What this book covers
Chapter 1, Introducing Active Machine Learning, explores the fundamental principles of active machine learning, a highly effective approach that significantly differs from passive methods. This chapter also offers insights into its distinctive strategies and advantages.
Chapter 2, Designing Query Strategy Frameworks, presents a comprehensive exploration of the most effective and widely utilized query strategy frameworks in active machine learning and covers uncertainty sampling, query-by-committee, expected model change, expected error reduction, and density-weighted methods.
Chapter 3, Managing the Human in the Loop, discusses the best practices and techniques for the design of interactive active machine learning systems, with an emphasis on optimizing human-in-the-loop labeling. Aspects such as labeling interface design, the crafting of effective workflows, strategies for resolving model-label disagreements, the selection of suitable labelers, and their efficient management are covered.
Chapter 4, Applying Active Learning to Computer Vision, covers various techniques for harnessing the power of active machine learning to enhance computer vision model performance in tasks such as image classification, object detection, and semantic segmentation, also addressing the challenges in their application.

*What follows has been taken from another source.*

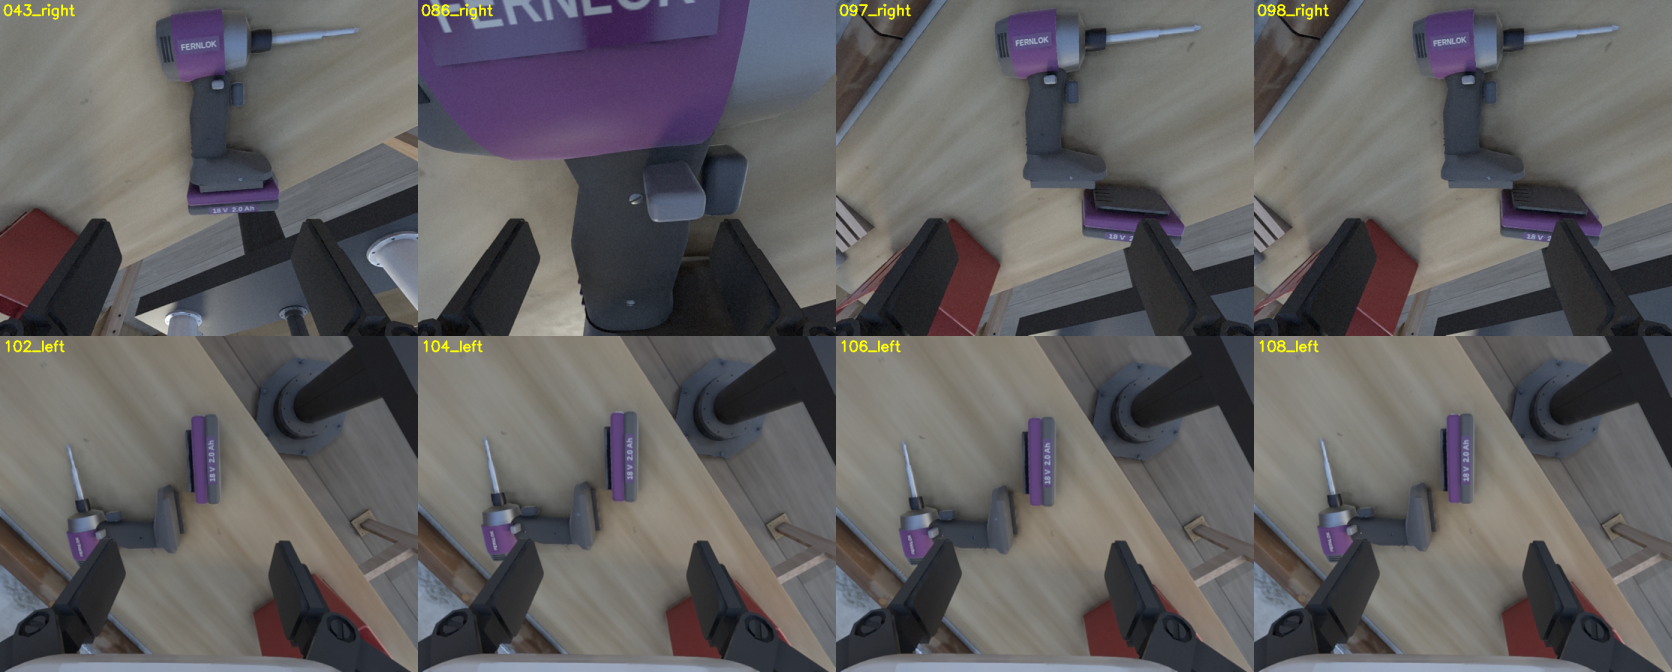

Chapter 5, Leveraging Active Learning for Big Data, explores the active machine learning techniques for managing big data such as videos, and acknowledges the challenges in developing video analysis models due to their large size and frequent data duplication based on frames-per-second rates, with a demonstration of an active machine learning method for selecting the most informative frames for labeling.
Chapter 6, Evaluating and Enhancing Efficiency, details the evaluation of active machine learning systems, encompassing metrics, automation, efficient labeling, testing, monitoring, and stopping criteria, aiming for accurate evaluations and insights into system efficiency, guiding informed improvements in the field.
Chapter 7, Utilizing Tools and Packages for Active ML, discusses the Python libraries, frameworks, and tools commonly used for active learning, highlighting their value in implementing various active learning techniques and offering an overview suitable for both beginners and experienced programmers.